This year's conference, the largest nonprofit housing conference in North America, was held from November 15 to November 18. ONPHA, an umbrella organization representing almost all of Ontario's nonprofit housing sector, uses its annual awards to showcase member organizations doing especially interesting and innovative work.
"The awards were developed really to serve two functions," says John Wilson, manager of communications and marketing with ONPHA. "First, to reward groups that are trying new things that really push the envelope in the way that we do our job. But also, at the same time, to inspire the rest of the people in the room to maybe try something new or to do something differently."
Since 2004, the Ja'Fari Housing Association has worked tirelessly to build partnerships with community members and community organizations, a strategy, says Wilson, which the awards committee wanted to celebrate.
"What stood out for the group in this case is really two things. One, how attentive Ja'Fari is to their tenants and their needs, and also how it works to secure the partners it needs to meet those needs."

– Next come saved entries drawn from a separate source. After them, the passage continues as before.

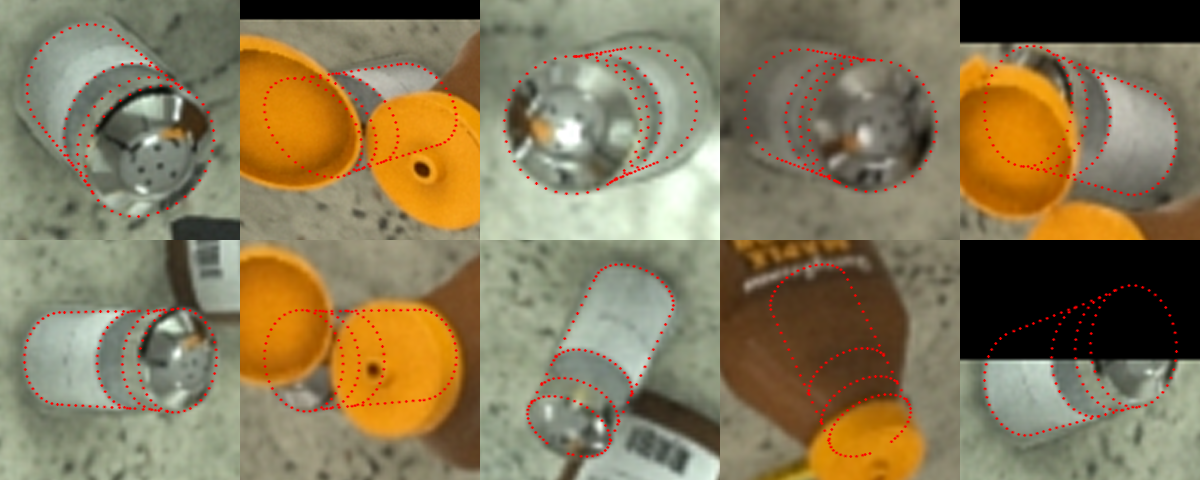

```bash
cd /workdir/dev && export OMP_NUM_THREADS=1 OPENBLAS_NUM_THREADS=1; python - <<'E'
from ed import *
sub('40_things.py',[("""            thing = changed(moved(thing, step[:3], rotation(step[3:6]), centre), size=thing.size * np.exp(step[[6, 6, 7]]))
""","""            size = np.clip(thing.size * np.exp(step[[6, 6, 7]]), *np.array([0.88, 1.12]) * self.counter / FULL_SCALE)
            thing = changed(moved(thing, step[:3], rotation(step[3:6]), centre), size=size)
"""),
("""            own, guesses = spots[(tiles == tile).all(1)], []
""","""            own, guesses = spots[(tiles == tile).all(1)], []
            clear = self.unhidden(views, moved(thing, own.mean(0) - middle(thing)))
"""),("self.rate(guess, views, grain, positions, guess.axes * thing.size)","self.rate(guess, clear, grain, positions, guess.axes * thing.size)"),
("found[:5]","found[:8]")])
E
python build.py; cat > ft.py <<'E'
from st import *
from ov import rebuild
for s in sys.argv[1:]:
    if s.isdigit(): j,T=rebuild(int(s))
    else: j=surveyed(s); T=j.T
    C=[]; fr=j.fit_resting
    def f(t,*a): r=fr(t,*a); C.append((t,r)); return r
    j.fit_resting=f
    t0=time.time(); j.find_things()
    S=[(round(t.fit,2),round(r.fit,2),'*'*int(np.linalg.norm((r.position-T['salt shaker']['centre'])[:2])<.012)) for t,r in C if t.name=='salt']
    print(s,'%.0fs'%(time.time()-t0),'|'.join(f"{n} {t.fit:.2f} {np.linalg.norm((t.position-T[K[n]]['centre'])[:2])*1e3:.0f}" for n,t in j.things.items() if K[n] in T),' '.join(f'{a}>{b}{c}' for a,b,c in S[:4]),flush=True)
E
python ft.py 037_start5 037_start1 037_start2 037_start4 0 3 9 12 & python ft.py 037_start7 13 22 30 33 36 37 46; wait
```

About five years ago Ja'Fari's board recognized that their already marginalized tenants were having difficulty accessing culturally sensitive social services as well as services in languages they could understand. Ja'Fari board members and staff reached out to the wider community in order to provide much needed services for their tenants, including language interpretation, legal advice and employment counselling.
One of Ja'Fari's biggest partners, York Region's
Sandgate Women's Shelter, was offered onsite space to provide support services for Ja'Fari tenants. Ja'Fari has also recently partnered with York Region Police in order build trust between its community and the police force. And Ja'Fari's affiliated youth-focused charity, the Crescent Village Fund, has built basketball courts and shared work and activity spaces for younge people in the community.
To top it off, Ja'Fari has also partnered with a local yoga instructor to provide subsidized yoga for its tenants three times a week.
It's these kinds of partnerships, Wilson hopes, that will inspire other nonprofit housing boards.
"A lot of our members work with very difficult communities. But also, at the same time, many of our members are funded as landlords, not as community developers and not as social workers. Making a healthy community when you don't have the internal capacity can be difficult. So what we liked about Ja'Fari’s approach is they brought the community into their building. By housing those services it also brought the wider community in and also situated Ja'Fari in the context of the wider community."
As it does with all its award winners, ONPHA produced a video documenting Ja'Fari's many successes and challenges (check it out
here) and shared the Ja'Fari story with audiences over the course of the four-day conference.